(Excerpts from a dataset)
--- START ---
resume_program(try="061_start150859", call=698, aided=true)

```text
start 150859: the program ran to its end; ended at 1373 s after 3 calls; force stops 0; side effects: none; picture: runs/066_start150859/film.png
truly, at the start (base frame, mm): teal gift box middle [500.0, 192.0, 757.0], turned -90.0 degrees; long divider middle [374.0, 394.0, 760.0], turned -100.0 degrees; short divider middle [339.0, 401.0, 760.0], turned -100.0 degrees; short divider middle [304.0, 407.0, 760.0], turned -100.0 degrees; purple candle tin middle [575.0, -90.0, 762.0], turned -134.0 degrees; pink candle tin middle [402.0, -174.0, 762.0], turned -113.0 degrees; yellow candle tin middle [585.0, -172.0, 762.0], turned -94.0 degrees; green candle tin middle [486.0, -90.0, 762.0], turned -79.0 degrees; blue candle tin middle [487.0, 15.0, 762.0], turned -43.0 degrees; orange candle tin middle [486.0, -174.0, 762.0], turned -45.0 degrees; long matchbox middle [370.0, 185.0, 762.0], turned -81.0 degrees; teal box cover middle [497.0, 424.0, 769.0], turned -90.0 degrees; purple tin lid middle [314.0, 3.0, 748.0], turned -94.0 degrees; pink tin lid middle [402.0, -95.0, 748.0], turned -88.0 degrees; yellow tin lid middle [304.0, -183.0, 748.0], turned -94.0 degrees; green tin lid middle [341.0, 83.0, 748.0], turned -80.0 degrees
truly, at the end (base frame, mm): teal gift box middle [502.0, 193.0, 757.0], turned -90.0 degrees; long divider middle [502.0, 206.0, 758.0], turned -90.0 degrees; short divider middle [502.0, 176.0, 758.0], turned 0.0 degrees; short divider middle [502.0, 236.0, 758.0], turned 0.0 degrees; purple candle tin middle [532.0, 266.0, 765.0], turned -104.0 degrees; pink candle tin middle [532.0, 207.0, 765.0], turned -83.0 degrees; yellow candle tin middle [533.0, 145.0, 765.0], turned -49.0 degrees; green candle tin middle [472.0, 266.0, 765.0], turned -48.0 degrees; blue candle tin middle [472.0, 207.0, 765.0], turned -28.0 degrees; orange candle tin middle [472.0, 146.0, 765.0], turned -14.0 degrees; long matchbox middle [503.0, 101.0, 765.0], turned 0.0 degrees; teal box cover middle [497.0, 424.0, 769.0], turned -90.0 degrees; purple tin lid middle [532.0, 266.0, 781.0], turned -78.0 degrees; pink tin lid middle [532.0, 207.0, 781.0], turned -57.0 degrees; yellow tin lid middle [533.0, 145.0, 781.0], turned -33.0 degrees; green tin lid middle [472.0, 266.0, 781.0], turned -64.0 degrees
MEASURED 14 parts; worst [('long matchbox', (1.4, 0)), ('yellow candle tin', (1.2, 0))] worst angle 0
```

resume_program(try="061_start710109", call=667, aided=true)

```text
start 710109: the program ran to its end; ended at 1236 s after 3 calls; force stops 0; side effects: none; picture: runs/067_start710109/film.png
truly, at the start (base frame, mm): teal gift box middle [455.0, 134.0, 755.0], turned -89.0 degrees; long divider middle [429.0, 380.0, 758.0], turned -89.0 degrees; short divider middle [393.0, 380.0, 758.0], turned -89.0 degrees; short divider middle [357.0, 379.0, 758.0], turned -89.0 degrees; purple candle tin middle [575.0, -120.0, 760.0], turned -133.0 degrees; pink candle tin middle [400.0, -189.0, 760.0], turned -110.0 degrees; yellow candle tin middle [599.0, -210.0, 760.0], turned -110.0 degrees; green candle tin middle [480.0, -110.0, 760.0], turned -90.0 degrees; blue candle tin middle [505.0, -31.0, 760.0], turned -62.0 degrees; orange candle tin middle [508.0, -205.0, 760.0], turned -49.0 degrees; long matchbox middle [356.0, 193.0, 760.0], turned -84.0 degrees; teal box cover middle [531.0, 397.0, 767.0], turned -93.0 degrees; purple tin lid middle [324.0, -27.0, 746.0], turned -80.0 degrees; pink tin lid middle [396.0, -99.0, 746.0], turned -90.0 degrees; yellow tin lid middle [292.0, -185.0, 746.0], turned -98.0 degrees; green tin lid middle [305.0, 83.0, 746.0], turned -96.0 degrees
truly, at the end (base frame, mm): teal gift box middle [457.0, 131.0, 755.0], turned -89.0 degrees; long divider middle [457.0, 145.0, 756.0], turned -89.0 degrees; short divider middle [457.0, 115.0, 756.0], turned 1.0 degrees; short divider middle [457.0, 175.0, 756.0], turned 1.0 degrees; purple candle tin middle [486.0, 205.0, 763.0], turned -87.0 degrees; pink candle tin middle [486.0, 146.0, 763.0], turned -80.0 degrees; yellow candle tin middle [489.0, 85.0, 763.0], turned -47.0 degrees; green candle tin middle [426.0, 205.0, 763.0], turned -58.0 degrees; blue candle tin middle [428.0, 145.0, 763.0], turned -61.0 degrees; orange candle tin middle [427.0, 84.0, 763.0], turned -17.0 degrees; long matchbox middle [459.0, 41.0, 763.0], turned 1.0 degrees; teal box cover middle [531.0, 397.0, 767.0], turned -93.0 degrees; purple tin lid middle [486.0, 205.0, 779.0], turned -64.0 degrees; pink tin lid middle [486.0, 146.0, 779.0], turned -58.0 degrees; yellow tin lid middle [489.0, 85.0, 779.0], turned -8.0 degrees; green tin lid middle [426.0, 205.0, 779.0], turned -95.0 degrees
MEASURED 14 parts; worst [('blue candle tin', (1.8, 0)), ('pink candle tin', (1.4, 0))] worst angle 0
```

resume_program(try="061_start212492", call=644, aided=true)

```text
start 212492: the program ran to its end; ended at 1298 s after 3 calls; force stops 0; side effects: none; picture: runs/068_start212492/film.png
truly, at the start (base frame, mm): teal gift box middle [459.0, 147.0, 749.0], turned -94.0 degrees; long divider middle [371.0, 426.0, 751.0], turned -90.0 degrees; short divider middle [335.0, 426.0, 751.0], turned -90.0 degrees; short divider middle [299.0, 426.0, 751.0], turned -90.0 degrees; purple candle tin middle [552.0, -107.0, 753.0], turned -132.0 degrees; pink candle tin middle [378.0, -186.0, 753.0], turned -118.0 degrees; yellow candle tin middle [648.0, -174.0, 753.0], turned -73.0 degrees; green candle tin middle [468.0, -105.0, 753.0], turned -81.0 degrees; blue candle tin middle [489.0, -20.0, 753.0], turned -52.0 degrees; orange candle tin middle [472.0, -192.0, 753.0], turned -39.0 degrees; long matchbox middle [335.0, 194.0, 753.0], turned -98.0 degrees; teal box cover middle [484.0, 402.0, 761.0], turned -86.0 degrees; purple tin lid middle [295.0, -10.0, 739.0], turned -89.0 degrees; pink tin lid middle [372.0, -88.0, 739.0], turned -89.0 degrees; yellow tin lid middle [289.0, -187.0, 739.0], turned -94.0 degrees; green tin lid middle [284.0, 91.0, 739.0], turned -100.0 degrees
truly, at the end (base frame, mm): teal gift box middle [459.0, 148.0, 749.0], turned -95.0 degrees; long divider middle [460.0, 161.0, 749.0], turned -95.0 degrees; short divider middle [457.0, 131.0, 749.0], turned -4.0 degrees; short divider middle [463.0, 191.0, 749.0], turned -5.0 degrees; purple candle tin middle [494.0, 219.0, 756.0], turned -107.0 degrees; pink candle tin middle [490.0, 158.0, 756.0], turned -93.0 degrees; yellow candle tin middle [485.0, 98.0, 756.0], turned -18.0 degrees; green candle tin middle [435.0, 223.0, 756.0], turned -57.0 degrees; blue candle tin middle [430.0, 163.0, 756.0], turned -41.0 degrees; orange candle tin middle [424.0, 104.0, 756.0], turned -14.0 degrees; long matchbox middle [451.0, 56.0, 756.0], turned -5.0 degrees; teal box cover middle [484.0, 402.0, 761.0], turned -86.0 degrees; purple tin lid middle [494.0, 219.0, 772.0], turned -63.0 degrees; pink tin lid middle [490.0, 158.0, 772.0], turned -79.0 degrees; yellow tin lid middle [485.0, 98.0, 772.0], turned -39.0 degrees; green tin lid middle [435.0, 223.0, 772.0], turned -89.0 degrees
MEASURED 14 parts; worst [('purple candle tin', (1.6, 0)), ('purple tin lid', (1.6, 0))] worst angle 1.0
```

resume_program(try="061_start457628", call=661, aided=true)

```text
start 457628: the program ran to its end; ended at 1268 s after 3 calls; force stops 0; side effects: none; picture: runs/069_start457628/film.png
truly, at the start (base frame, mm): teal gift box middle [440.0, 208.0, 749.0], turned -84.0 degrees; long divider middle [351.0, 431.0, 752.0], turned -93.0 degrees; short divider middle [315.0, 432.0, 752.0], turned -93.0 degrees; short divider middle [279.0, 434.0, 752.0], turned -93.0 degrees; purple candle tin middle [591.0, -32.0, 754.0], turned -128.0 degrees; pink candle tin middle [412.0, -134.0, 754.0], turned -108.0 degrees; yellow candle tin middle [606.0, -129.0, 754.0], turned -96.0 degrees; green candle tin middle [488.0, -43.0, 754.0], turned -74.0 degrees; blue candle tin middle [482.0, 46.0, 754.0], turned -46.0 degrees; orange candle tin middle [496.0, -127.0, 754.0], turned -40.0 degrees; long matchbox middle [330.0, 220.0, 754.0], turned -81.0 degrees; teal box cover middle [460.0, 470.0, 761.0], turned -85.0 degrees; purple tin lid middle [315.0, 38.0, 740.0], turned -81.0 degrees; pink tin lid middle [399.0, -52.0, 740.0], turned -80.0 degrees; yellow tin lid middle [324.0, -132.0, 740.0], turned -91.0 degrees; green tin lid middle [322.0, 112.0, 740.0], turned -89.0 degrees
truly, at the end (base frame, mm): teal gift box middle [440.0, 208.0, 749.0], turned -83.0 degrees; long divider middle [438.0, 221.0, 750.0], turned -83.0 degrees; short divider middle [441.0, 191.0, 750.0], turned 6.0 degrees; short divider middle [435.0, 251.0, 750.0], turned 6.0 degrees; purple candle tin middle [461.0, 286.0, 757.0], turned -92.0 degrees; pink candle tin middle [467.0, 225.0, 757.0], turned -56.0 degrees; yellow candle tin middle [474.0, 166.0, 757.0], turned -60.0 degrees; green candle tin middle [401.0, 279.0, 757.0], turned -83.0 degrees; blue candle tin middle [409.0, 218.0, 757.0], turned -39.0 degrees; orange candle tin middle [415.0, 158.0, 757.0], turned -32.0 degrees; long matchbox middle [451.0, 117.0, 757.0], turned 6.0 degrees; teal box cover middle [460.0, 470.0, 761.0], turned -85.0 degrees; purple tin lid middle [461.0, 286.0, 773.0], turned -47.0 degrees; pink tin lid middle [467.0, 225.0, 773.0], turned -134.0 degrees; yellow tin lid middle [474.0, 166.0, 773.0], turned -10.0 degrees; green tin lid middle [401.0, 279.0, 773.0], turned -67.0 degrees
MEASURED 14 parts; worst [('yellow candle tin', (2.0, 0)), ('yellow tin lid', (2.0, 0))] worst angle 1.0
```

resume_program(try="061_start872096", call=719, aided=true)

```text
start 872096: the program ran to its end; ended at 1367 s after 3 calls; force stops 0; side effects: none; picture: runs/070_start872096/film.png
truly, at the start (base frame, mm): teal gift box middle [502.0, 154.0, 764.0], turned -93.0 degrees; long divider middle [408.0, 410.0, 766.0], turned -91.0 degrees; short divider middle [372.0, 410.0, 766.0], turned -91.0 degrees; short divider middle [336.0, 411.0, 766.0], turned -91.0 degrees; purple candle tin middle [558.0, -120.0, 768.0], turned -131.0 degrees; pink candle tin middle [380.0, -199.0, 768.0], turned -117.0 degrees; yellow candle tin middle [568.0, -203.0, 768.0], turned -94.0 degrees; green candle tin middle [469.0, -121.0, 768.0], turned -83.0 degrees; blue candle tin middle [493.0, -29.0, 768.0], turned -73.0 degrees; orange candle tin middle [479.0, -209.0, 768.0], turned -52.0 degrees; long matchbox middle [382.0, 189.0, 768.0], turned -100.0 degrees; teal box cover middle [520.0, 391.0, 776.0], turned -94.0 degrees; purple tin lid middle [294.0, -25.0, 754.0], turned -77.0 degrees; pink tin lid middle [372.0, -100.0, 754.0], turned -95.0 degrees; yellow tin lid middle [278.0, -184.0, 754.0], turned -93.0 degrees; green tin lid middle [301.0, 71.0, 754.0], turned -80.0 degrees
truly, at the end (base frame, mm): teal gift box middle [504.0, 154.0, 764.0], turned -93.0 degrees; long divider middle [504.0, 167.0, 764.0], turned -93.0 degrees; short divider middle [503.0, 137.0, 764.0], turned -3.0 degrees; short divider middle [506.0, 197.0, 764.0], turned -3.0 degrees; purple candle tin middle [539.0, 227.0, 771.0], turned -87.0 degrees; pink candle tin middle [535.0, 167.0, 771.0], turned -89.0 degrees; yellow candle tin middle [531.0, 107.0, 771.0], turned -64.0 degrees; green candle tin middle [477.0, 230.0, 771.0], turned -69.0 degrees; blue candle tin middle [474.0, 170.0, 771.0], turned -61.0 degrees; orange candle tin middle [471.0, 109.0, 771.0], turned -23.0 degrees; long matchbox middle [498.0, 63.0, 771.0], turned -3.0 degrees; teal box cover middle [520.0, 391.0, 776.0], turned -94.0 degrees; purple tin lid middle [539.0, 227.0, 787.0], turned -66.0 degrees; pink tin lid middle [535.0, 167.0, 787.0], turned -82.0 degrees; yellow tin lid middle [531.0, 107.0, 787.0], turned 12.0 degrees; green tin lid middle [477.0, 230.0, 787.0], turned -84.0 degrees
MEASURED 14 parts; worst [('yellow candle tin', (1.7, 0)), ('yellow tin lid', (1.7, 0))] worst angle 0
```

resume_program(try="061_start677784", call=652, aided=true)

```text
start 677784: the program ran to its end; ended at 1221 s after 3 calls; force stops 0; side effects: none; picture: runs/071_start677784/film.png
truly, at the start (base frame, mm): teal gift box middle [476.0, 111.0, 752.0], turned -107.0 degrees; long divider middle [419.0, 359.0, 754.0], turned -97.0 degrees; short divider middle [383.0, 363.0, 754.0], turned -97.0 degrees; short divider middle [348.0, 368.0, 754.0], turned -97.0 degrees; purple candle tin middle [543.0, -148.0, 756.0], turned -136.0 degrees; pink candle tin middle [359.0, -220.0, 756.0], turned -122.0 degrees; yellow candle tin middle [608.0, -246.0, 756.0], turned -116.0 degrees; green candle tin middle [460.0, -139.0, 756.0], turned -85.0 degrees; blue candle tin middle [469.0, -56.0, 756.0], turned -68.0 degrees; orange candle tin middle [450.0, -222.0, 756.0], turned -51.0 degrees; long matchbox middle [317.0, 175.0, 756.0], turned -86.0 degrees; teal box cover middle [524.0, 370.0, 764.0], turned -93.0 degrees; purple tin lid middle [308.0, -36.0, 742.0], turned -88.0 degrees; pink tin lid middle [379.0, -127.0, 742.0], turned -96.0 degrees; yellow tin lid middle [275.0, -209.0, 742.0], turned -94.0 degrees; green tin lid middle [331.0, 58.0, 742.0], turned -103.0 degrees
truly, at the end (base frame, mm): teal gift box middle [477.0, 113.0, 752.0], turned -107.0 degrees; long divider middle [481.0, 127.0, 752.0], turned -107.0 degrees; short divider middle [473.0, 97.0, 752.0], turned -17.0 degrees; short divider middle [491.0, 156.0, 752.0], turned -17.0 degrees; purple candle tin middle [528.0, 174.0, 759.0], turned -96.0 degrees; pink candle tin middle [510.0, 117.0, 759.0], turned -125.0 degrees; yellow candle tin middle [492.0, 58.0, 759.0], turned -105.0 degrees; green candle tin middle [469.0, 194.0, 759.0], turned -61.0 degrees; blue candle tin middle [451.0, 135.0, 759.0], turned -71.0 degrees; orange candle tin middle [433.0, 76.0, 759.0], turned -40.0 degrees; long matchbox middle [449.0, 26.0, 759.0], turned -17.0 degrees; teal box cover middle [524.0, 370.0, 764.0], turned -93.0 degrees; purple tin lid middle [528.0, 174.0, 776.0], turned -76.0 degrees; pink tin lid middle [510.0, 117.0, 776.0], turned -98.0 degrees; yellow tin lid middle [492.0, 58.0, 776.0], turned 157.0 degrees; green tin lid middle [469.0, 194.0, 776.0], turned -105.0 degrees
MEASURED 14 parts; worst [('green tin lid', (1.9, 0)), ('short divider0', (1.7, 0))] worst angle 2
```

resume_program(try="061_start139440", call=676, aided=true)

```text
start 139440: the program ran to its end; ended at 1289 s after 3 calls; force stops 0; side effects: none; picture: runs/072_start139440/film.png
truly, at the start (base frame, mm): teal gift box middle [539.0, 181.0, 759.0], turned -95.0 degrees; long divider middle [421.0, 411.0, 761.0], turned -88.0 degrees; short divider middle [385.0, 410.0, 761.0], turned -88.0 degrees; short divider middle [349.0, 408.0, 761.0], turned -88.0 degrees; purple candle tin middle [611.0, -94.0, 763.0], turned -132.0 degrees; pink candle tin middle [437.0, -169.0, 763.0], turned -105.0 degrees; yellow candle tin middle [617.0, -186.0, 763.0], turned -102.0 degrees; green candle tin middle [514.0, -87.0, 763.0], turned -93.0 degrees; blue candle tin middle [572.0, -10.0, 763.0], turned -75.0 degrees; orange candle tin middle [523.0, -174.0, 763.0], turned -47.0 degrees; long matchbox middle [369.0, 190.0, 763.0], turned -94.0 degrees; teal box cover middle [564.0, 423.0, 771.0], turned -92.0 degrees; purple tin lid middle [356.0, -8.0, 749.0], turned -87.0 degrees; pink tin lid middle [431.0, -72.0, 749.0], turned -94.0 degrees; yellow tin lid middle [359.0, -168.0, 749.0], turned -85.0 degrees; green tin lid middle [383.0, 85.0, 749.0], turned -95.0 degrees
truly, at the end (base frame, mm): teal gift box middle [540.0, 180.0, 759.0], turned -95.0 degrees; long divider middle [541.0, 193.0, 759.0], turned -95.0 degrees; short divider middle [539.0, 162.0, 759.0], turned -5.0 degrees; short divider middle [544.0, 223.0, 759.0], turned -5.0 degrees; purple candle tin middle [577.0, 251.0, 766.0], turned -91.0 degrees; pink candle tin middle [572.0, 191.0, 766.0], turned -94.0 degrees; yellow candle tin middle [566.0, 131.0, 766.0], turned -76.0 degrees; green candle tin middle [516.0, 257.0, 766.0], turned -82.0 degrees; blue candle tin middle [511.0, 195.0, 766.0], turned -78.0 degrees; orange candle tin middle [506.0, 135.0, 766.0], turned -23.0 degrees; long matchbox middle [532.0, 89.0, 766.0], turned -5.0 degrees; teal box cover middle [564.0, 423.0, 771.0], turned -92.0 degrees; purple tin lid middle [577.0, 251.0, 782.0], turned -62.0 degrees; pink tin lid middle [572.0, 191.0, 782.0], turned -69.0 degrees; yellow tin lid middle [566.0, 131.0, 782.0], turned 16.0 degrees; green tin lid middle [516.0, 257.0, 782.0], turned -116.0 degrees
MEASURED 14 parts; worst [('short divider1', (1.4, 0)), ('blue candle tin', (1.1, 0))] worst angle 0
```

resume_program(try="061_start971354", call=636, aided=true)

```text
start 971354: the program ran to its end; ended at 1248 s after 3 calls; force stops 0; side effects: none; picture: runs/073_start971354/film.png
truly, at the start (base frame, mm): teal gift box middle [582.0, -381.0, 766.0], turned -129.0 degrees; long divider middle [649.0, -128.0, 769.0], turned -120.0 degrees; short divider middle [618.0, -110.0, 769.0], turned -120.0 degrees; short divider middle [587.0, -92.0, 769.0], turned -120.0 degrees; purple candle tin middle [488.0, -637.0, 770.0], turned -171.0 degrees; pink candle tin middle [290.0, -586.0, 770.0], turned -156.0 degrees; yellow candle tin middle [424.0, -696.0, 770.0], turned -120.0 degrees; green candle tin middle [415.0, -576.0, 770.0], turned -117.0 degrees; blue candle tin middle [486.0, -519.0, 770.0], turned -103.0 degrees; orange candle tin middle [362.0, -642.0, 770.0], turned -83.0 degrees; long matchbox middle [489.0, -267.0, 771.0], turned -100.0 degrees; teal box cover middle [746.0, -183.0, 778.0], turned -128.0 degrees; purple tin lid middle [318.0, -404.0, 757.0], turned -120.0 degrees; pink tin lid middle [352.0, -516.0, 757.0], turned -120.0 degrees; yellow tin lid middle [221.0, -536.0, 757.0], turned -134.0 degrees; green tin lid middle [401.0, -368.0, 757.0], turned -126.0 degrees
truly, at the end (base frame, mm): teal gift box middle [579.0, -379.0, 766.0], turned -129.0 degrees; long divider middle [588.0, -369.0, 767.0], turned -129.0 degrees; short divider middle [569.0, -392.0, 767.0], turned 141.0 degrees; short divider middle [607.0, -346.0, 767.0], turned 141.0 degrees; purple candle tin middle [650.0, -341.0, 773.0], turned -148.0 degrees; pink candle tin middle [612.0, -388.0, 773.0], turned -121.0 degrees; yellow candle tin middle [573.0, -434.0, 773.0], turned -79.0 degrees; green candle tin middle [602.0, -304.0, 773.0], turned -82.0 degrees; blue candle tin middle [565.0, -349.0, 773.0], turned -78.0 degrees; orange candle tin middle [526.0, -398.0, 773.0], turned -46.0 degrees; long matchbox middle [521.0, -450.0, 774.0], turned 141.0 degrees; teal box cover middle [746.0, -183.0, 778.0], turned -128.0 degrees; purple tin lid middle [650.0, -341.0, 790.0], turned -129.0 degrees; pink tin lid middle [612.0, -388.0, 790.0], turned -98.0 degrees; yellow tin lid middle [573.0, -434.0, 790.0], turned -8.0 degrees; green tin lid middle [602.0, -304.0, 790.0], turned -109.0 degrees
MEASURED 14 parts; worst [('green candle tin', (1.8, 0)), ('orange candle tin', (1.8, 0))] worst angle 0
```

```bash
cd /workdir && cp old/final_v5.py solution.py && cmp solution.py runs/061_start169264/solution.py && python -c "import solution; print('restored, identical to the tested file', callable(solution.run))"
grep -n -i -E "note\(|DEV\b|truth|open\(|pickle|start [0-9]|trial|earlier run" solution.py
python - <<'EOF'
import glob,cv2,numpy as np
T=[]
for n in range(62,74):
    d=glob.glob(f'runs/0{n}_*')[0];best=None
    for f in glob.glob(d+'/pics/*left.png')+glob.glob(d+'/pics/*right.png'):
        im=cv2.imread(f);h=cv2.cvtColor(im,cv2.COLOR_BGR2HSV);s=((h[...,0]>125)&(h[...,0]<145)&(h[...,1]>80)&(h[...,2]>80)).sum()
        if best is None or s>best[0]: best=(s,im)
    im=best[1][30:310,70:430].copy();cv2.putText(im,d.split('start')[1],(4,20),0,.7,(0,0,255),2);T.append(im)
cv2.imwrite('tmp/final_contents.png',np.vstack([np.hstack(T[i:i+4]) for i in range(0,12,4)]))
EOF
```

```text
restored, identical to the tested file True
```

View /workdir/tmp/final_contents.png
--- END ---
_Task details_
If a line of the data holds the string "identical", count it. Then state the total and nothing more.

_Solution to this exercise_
2